Web Transport

TIL 358 words #webdev

There is a new (to me) way to communicate between the browser and server - Web Transport. MDN

TechnologyIntended UseDirectionOther LimitationsMDN
Web TransportReal-time, Bidirectional, can have sub streamsServer ↔ ClientHTTP/3 only. Secure context. No Safari (for now)MDN
WebSocketReal-time, Bidirectional communication over a single TCP connectionServer ↔ ClientMDN
SSE (Server-Sent Events)One way stream of data from serverServer → ClientMDN
Web PushLow frequncy updates, push notifications.Server → Browser’s Server → BrowserMDN
WebRTCReal-time communication (audio, video, data) between browsersClient A ↔ Client B ( could be a server)MDN

Web Transport fills a similar niche as Web Sockets. But it has a neat potential advantage over it. It allows multiple streams to be created on the same connection - crucially, each stream does not stall the connection. This solves a problem with Web Sockets where each message is sequentially processed. So if you send a large message followed by lots of small messages, the client has to wait for the large message.

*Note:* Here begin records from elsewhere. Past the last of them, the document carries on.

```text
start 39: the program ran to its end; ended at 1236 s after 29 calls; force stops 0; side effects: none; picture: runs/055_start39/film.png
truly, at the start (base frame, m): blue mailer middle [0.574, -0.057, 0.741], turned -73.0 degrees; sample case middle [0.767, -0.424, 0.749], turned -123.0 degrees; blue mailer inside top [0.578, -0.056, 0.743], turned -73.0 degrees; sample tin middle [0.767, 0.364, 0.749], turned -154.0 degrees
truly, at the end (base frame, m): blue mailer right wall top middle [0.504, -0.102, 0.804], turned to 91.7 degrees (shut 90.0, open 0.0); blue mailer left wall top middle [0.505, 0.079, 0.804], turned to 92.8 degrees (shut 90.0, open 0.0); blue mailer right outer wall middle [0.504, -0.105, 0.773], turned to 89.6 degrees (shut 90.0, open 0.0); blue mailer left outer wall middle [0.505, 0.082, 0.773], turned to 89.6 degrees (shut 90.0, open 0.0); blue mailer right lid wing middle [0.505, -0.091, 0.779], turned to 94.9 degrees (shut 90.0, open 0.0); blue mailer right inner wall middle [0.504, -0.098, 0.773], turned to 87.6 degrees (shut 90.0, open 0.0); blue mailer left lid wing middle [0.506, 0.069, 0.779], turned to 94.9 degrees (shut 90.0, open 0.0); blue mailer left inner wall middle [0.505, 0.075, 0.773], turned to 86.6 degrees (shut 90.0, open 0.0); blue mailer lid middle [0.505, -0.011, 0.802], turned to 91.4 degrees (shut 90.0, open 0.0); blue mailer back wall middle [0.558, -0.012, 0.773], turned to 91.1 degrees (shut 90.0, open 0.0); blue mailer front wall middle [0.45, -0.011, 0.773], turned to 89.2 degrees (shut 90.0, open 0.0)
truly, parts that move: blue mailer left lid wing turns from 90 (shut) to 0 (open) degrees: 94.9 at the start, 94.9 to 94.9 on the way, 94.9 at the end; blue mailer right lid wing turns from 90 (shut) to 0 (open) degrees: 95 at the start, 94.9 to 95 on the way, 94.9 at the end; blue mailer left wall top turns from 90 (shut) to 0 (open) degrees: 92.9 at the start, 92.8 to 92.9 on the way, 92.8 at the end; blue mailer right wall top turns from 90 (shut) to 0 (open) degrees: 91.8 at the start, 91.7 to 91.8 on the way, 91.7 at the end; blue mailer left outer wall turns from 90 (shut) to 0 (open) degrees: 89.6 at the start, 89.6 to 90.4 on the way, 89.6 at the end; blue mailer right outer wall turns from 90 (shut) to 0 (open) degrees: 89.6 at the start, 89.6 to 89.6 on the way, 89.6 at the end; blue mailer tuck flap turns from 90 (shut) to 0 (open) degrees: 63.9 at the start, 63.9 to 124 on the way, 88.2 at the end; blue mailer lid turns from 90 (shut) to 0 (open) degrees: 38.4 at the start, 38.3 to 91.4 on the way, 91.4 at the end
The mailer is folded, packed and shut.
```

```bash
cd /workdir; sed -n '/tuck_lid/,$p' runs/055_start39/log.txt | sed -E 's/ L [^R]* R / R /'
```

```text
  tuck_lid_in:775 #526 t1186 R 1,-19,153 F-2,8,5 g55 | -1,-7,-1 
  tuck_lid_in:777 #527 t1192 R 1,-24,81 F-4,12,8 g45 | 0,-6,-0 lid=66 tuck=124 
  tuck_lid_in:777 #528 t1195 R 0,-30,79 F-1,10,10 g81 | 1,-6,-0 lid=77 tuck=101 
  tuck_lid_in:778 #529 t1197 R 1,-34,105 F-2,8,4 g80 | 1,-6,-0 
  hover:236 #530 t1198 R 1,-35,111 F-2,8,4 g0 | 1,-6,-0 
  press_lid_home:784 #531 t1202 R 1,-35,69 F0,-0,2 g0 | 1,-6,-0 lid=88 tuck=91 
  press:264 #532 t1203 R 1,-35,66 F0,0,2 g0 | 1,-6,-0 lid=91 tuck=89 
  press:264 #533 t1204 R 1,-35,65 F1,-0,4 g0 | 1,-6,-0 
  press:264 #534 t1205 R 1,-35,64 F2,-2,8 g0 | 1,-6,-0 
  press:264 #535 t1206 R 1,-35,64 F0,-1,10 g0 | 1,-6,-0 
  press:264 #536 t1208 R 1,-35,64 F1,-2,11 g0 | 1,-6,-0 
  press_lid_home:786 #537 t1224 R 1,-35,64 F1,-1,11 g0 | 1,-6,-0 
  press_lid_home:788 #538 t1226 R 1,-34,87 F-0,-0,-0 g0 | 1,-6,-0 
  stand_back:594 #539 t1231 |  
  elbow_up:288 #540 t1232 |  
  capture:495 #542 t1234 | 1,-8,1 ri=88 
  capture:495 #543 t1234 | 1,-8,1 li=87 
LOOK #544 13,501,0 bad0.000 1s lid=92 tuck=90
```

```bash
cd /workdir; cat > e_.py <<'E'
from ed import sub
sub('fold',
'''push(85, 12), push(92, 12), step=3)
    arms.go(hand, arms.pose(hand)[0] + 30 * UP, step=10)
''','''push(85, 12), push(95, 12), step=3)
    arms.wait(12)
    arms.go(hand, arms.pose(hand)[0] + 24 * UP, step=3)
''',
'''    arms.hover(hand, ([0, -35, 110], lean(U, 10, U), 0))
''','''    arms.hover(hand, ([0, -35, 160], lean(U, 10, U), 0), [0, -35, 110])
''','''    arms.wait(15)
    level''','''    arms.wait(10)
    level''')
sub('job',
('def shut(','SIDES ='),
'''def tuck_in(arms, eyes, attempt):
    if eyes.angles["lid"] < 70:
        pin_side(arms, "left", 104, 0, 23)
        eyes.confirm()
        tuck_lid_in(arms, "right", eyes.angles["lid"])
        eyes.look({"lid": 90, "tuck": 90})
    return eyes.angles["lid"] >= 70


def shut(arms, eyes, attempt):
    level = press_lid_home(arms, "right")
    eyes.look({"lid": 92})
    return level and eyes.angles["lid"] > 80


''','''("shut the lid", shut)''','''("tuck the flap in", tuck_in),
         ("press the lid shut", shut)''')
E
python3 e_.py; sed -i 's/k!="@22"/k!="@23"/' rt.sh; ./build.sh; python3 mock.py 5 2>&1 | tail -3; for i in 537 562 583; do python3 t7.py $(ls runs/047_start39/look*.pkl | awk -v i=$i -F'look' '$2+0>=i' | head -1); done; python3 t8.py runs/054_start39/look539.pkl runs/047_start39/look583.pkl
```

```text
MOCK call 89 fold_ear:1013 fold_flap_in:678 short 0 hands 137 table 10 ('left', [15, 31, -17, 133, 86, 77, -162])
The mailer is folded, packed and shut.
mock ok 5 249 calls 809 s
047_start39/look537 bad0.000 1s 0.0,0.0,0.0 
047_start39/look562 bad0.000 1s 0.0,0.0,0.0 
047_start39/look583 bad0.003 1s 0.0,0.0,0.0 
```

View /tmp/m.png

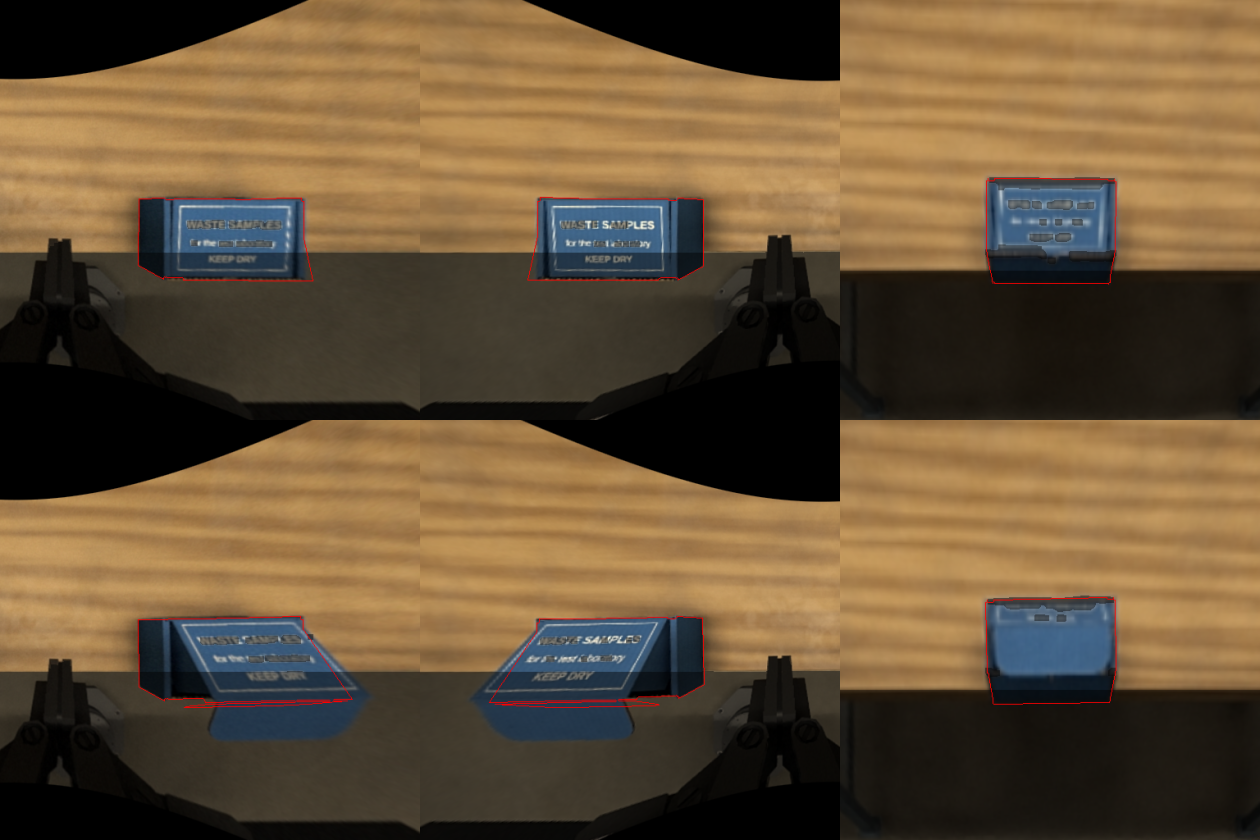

In Web Transport, multiple independent streams can be created, allowing simultaneous processing of different message types.

example use case

Picture a collaborative document editor where multiple users are working together:

With Web Transport, all these can flow independently on the same connection, so cursor movements remain responsive even when large document changes are being processed. Unlike WebSockets, one user’s large edit won’t stall another user’s cursor position updates.

A prior solution was to open multiple WebSocket connections, one for each type of message. But this has a large overhead.


Also of note is the Background Synchronization API MDN although that is not really supported and is not triggerable from the server.